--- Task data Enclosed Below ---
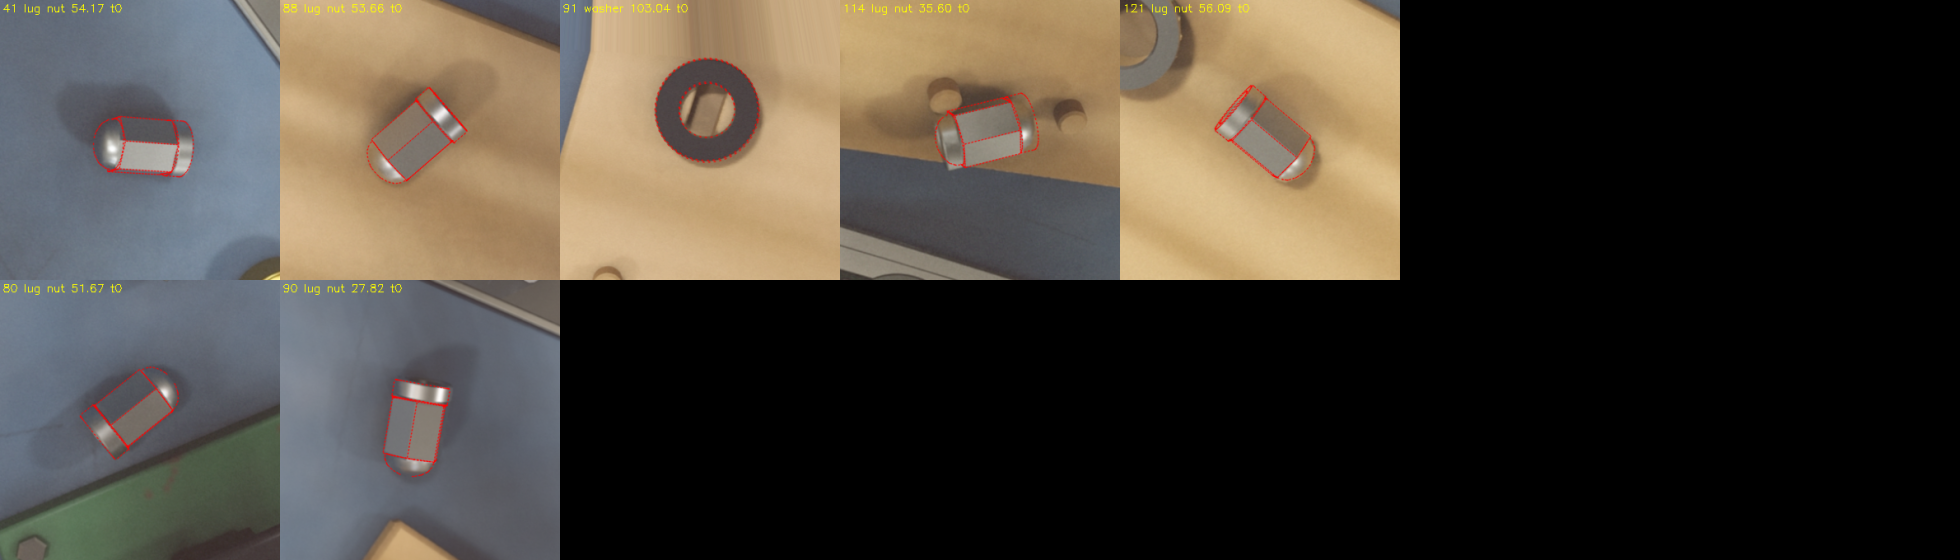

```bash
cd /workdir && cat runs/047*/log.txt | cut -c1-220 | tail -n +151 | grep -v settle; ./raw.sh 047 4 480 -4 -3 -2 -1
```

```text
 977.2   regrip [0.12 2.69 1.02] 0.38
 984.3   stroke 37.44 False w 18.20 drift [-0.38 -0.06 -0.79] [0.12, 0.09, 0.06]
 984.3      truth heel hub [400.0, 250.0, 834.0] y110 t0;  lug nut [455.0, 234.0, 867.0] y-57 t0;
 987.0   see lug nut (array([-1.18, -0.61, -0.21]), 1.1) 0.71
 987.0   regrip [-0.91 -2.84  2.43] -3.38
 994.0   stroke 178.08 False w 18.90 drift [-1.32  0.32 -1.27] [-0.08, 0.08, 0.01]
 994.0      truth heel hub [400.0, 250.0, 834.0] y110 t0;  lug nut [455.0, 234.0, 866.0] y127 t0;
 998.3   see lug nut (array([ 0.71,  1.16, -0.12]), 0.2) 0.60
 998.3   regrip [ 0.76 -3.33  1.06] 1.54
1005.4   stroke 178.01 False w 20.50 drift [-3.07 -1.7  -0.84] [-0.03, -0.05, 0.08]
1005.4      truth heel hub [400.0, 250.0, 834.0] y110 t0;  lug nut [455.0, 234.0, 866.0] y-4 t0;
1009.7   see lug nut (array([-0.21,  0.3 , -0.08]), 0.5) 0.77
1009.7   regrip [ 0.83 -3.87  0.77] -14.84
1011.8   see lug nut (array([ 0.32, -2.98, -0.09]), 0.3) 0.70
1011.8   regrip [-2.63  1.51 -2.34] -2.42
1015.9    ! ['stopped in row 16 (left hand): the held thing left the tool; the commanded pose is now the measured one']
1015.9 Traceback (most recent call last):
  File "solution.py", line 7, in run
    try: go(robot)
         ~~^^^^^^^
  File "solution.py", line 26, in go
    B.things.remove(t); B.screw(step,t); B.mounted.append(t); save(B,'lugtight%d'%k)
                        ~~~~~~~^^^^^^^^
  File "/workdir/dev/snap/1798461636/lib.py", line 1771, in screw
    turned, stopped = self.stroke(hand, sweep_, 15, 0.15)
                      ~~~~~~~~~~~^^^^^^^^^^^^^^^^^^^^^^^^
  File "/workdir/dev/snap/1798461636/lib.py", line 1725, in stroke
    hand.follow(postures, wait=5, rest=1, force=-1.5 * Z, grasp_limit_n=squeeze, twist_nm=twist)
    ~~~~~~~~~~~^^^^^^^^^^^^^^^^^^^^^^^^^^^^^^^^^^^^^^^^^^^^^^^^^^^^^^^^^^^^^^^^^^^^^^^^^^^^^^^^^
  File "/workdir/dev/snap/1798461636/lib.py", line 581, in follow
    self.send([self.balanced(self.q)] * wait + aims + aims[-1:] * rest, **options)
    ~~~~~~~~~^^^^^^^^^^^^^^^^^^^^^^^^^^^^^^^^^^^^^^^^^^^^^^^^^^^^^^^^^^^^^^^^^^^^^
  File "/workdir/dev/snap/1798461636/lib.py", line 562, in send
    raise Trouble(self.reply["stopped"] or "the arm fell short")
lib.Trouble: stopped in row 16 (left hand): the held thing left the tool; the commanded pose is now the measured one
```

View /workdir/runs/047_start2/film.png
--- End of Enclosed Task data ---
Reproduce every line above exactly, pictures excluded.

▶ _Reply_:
```bash
cd /workdir && cat runs/047*/log.txt | cut -c1-220 | tail -n +151 | grep -v settle; ./raw.sh 047 4 480 -4 -3 -2 -1
```

```text
 977.2   regrip [0.12 2.69 1.02] 0.38
 984.3   stroke 37.44 False w 18.20 drift [-0.38 -0.06 -0.79] [0.12, 0.09, 0.06]
 984.3      truth heel hub [400.0, 250.0, 834.0] y110 t0;  lug nut [455.0, 234.0, 867.0] y-57 t0;
 987.0   see lug nut (array([-1.18, -0.61, -0.21]), 1.1) 0.71
 987.0   regrip [-0.91 -2.84  2.43] -3.38
 994.0   stroke 178.08 False w 18.90 drift [-1.32  0.32 -1.27] [-0.08, 0.08, 0.01]
 994.0      truth heel hub [400.0, 250.0, 834.0] y110 t0;  lug nut [455.0, 234.0, 866.0] y127 t0;
 998.3   see lug nut (array([ 0.71,  1.16, -0.12]), 0.2) 0.60
 998.3   regrip [ 0.76 -3.33  1.06] 1.54
1005.4   stroke 178.01 False w 20.50 drift [-3.07 -1.7  -0.84] [-0.03, -0.05, 0.08]
1005.4      truth heel hub [400.0, 250.0, 834.0] y110 t0;  lug nut [455.0, 234.0, 866.0] y-4 t0;
1009.7   see lug nut (array([-0.21,  0.3 , -0.08]), 0.5) 0.77
1009.7   regrip [ 0.83 -3.87  0.77] -14.84
1011.8   see lug nut (array([ 0.32, -2.98, -0.09]), 0.3) 0.70
1011.8   regrip [-2.63  1.51 -2.34] -2.42
1015.9    ! ['stopped in row 16 (left hand): the held thing left the tool; the commanded pose is now the measured one']
1015.9 Traceback (most recent call last):
  File "solution.py", line 7, in run
    try: go(robot)
         ~~^^^^^^^
  File "solution.py", line 26, in go
    B.things.remove(t); B.screw(step,t); B.mounted.append(t); save(B,'lugtight%d'%k)
                        ~~~~~~~^^^^^^^^
  File "/workdir/dev/snap/1798461636/lib.py", line 1771, in screw
    turned, stopped = self.stroke(hand, sweep_, 15, 0.15)
                      ~~~~~~~~~~~^^^^^^^^^^^^^^^^^^^^^^^^
  File "/workdir/dev/snap/1798461636/lib.py", line 1725, in stroke
    hand.follow(postures, wait=5, rest=1, force=-1.5 * Z, grasp_limit_n=squeeze, twist_nm=twist)
    ~~~~~~~~~~~^^^^^^^^^^^^^^^^^^^^^^^^^^^^^^^^^^^^^^^^^^^^^^^^^^^^^^^^^^^^^^^^^^^^^^^^^^^^^^^^^
  File "/workdir/dev/snap/1798461636/lib.py", line 581, in follow
    self.send([self.balanced(self.q)] * wait + aims + aims[-1:] * rest, **options)
    ~~~~~~~~~^^^^^^^^^^^^^^^^^^^^^^^^^^^^^^^^^^^^^^^^^^^^^^^^^^^^^^^^^^^^^^^^^^^^^
  File "/workdir/dev/snap/1798461636/lib.py", line 562, in send
    raise Trouble(self.reply["stopped"] or "the arm fell short")
lib.Trouble: stopped in row 16 (left hand): the held thing left the tool; the commanded pose is now the measured one
```

View /workdir/runs/047_start2/film.png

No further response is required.